Tonight my wife and I sat down at the kitchen table and took one another by the hands, and we prayed for each other. I don’t mean that we said grace before a meal. I don’t mean we begged God for help through a desperate crisis. I mean we prayed for one another. I don’t want to say what we prayed about, because we prayed about things that only we know about each other; hurts and struggles that have sometimes been the source of arguments and/or tremendous pain between us, relieved of their destructive power as they were fashioned into prayers of compassion and grace and love.
In prayer tonight, Christy told God things about me that she hadn’t directly told me. Good things. Things I had hoped she thought about me, but wasn’t sure. Things she probably assumed I knew. I’m sure she heard me say things to God about her that she didn’t know I felt either. The things I said to God about Christy were good things too.
I know… this isn’t supposed to be a new thing for me. I’m a pastor. Christy is a pastor’s wife. I’m sure many people assume we sit down (or perhaps kneel) daily to lift one another in prayer to the throne of grace, where God sits eagerly waiting to smile upon our heartfelt and earnest pleas. Please! Prayer is a central aspect of our lives together in many ways. We pray around each other all the time. We even pray for each other occasionally in public times of prayer. Our family prays together (each of us in turn) every night at bedtime. But my wife and I praying for one another, just the two of us? Uh-uh.

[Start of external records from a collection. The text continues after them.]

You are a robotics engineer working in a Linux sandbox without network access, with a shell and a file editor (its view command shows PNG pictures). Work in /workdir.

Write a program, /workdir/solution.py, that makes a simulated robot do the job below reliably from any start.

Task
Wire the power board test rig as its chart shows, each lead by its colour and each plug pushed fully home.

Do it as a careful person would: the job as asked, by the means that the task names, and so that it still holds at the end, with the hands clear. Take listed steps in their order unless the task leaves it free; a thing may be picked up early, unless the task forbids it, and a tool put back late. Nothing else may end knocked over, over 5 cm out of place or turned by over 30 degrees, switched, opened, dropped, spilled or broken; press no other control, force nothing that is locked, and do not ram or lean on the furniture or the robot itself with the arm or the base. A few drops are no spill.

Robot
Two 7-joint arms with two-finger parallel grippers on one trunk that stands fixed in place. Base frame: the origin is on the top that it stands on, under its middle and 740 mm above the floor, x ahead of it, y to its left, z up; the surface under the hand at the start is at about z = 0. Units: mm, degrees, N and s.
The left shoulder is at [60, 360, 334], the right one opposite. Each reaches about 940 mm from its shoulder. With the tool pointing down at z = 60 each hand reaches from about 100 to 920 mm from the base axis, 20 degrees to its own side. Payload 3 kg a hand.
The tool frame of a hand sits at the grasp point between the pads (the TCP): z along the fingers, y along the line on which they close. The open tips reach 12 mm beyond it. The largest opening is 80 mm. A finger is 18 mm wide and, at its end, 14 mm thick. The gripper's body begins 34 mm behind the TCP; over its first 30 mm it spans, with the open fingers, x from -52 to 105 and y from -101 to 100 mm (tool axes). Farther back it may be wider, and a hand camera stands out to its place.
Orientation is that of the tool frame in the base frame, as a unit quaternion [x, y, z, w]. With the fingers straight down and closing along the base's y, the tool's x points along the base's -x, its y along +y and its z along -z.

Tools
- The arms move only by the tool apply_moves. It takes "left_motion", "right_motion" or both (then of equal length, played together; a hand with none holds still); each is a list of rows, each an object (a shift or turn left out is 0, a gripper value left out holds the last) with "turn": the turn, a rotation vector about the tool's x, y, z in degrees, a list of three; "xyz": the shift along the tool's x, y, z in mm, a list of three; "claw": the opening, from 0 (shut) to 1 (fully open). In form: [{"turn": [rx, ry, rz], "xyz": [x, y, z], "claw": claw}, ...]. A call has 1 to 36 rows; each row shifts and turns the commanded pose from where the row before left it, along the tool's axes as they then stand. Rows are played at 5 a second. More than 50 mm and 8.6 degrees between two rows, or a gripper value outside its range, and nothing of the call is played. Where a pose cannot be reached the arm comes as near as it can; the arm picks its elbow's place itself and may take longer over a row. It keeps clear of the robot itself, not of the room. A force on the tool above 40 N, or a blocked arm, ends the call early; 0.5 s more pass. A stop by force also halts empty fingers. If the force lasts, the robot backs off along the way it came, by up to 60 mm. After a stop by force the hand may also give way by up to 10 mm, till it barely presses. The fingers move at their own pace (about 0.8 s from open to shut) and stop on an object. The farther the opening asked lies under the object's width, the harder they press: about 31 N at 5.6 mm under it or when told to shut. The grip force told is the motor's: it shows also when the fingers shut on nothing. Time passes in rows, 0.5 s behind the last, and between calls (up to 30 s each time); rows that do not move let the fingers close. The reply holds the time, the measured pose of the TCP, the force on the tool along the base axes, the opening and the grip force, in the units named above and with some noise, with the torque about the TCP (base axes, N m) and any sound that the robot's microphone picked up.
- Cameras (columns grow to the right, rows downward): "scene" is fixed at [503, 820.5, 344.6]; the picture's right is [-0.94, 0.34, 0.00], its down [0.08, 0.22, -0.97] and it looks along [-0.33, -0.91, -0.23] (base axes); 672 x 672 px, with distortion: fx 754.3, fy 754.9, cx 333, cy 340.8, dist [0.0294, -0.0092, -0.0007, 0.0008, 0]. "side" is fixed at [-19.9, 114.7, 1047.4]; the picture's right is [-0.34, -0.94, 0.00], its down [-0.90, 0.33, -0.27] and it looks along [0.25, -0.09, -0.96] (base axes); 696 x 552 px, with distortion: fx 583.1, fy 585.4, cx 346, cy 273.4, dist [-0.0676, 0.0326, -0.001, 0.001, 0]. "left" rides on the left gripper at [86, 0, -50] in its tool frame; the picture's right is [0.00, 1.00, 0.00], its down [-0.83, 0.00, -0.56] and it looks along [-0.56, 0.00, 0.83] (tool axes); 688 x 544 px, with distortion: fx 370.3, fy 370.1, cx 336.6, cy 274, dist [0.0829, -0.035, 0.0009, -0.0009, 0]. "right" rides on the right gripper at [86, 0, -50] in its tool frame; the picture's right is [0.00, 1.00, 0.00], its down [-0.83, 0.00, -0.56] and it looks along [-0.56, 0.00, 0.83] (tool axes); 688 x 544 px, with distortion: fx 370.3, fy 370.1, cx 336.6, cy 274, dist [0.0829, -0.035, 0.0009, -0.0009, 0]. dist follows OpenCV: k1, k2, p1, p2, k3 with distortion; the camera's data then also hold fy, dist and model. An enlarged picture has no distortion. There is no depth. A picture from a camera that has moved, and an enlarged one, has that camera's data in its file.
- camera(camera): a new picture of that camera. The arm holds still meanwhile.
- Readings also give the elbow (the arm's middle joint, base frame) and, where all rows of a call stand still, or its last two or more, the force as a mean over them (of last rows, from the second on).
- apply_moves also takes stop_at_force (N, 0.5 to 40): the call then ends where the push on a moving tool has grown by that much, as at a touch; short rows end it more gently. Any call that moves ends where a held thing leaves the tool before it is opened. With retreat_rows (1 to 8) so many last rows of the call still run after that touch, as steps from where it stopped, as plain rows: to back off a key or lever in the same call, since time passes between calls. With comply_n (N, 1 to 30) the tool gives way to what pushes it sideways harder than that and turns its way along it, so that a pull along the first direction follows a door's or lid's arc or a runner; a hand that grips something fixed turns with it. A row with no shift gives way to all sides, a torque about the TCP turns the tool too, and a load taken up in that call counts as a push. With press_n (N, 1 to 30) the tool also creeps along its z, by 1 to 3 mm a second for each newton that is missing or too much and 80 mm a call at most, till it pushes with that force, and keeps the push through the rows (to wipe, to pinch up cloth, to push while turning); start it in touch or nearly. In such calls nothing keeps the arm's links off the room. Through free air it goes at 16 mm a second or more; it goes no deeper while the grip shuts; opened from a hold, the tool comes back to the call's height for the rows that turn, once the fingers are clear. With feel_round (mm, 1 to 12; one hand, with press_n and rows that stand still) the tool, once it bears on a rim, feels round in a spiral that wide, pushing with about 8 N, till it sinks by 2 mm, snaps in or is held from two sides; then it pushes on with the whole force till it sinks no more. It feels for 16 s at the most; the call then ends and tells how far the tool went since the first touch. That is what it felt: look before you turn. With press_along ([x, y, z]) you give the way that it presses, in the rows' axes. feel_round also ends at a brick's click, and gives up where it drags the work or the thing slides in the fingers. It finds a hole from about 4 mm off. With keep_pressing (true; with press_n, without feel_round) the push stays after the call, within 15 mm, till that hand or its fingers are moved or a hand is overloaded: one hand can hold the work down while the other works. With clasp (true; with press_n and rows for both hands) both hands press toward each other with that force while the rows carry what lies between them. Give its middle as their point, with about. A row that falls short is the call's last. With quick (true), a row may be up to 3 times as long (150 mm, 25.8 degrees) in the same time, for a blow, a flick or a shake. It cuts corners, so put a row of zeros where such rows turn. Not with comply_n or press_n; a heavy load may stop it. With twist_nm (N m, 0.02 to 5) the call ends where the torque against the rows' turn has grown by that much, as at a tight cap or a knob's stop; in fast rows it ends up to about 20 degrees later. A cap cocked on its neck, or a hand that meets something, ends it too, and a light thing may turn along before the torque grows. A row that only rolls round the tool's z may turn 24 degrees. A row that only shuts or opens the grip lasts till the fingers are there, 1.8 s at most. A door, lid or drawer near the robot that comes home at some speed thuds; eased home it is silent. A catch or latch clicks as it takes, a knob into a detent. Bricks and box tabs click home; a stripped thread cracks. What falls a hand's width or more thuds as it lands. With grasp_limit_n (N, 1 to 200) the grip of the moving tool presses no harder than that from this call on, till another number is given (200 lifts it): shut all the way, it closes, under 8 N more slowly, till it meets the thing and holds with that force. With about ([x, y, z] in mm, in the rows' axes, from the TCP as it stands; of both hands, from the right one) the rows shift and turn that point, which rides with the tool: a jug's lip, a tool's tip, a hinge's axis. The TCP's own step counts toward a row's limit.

We used to do this once in a while back when we were dating. Back before the arguments started piling up, and we were saddled with every couple’s burden — that history of painful things that are said and done that can never be unsaid and undone. We prayed together in a more innocent time, when there was less to be sorry for, so prayer required less humility. We prayed together before we went through tragedies that shook my faith to the core and I lost interest in things like that. By the time I recovered my faith again, something had happened. Those hurts I was talking about. Not to mention, I really did have so much to be sorry for.
Your spouse sees you the way no one else sees you. They see you when you are at your worst. Some of the most shameful things I have ever said and done, in fact most of them, I have said and done with Christy looking on. No one has ever seen me uglier. How do I act in these ways, and then ask her if she wants to pray with me? Will she think I’m a hypocrite? Will I think I’m a hypocrite, or wonder if she is? All these ugly moments, these regrets, these things we have to be so sorry for — most of them are sin. And sin does what it always does — keeps us from wanting to pray. And when we do want to pray, sin helps us find reasons not to — locks us into silence toward God. It takes a lot to get past that. Joint prayer, like sex, is an implicit act of trust in our spouse. Trust that I can be as vulnerable as true prayer requires me to be. Trust that my spouse won’t get the wrong idea – that she knows that I know I’m not perfect, and that in prayer I’m not pretending to be.
So we sat down tonight and prayed. We had our awkward moments before we started, but we trudged through it and prayed. I told my congregation last week that sex can do for a relationship what nothing else can do. That is true. And so can prayer.